Shares in Chinese technology group Joyy fell as much as 26 per cent on Wednesday after a short-seller labelled its livestreaming site a fraud, in a move that is likely to further hurt investor confidence in US-listed mainland internet groups.
The report by Muddy Waters was published just days after Baidu, one of China’s biggest tech companies, announced a $3.6bn deal to buy YY Live, Joyy’s mainland Chinese livestreaming platform.
Carson Block, founder of Muddy Waters, said YY Live was about “90 per cent fraudulent” and suggested Baidu was attempting to buy growth in the form of an “almost completely fake business”. He made the comments in a 71-page report that was based on a year-long investigation.
Like livestreams on video app TikTok, YY features stars who sing and interact with the platform’s millions of users. The audience send virtual gifts that turn into cash for the streamers.
But Muddy Waters said paying fans were “almost entirely bots operating from YY’s internal network”, its performers gifted themselves and those who were supposedly high-earners “in reality only take home a fraction of their reported totals”.
The allegations come after a turbulent year for US-listed Chinese tech companies. An internal investigation at Luckin Coffee, touted as the mainland’s rival to Starbucks, uncovered hundreds of millions of dollars of fabricated sales.
We can’t rule out the deal will be delayed or suspended until the questions are cleared up
The Baidu-owned video platform iQiyi is also under investigation by the SEC. The company disclosed the probe this summer, which came after a short seller alleged iQiyi inflated its revenue and user numbers. The company has denied the allegations and said it was co-operating with the probe.

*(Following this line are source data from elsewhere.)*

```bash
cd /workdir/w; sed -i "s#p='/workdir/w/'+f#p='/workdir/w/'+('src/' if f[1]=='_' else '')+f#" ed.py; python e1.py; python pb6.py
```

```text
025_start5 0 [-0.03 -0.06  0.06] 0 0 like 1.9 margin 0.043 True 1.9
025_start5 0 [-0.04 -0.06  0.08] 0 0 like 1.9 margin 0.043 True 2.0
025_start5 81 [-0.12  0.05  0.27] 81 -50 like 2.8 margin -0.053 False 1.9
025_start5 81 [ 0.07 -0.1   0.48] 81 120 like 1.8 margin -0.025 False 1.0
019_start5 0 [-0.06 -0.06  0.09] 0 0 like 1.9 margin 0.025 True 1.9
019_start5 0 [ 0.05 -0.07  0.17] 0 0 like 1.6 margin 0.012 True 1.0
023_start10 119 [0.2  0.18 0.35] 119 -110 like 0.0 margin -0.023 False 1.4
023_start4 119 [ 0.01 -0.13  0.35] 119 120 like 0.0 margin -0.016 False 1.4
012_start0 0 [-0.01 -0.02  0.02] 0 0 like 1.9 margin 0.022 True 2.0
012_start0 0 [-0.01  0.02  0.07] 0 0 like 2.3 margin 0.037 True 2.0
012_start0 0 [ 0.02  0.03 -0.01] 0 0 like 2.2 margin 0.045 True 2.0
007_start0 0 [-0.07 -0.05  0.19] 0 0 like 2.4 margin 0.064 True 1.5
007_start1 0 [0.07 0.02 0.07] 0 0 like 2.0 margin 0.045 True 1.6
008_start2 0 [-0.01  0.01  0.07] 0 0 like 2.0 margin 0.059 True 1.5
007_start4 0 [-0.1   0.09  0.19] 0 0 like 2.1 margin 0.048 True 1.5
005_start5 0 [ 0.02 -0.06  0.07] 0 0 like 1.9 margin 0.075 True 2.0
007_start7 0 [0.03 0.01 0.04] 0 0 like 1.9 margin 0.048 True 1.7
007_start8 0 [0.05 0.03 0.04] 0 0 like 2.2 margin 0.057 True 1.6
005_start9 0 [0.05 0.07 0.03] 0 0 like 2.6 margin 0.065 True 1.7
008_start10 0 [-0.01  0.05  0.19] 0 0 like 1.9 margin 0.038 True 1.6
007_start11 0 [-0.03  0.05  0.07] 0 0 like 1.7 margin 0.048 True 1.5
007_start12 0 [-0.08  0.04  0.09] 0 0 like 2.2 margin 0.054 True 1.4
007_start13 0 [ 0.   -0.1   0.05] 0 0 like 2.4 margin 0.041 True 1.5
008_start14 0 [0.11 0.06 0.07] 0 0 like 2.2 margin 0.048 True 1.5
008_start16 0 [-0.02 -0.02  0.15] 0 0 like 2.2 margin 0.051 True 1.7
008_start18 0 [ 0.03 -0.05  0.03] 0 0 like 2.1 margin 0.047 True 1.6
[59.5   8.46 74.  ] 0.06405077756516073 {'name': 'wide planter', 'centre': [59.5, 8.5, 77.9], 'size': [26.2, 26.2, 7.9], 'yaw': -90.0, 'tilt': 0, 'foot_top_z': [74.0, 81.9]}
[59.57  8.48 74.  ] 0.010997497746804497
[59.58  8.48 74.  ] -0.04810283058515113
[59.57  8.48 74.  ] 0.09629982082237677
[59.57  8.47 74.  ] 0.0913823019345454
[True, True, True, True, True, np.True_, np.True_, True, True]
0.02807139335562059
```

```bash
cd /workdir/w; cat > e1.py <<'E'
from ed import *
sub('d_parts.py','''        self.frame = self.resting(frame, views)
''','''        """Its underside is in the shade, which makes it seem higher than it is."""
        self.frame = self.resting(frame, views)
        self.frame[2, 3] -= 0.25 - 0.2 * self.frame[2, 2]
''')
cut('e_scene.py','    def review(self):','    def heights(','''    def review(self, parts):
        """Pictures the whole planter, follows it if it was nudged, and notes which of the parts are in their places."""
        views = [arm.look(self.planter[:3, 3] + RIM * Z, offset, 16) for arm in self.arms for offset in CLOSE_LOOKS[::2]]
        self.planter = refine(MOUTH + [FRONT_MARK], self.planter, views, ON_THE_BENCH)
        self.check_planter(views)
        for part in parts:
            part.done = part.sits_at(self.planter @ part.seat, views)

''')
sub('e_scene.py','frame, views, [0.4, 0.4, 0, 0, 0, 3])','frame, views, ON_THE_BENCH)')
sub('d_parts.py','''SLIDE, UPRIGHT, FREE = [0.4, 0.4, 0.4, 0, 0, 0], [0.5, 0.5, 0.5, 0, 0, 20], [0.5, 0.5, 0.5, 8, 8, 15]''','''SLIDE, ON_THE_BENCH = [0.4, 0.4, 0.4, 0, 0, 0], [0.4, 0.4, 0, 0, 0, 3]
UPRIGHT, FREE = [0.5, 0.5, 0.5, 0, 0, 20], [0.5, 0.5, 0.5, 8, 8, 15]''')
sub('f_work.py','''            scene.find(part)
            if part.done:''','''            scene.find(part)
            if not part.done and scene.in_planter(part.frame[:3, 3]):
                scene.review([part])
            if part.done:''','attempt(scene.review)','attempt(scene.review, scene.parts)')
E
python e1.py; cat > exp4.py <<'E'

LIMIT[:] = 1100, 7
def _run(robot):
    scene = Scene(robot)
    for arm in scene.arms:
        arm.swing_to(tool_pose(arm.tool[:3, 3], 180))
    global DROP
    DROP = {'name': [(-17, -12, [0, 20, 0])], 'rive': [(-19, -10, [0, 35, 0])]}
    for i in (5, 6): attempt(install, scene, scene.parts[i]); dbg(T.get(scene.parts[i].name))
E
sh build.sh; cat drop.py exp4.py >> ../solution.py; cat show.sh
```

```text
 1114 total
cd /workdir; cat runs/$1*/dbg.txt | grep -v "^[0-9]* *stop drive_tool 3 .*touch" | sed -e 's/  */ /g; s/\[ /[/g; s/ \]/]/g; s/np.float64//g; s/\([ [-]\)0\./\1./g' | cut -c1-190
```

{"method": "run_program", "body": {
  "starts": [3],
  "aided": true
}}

Muddy Waters said Baidu and YY Live “will be THE test of whether China Inc. is really just a few bad apples; or, whether the incessant cheating, lying, and indifference to US law permeate the highest echelons of China’s public companies”.
Muddy Waters said it held a short position in Nasdaq-listed Joyy, so it benefited financially when shares fell.
Baidu declined to comment. Joyy did not respond to a request for comment.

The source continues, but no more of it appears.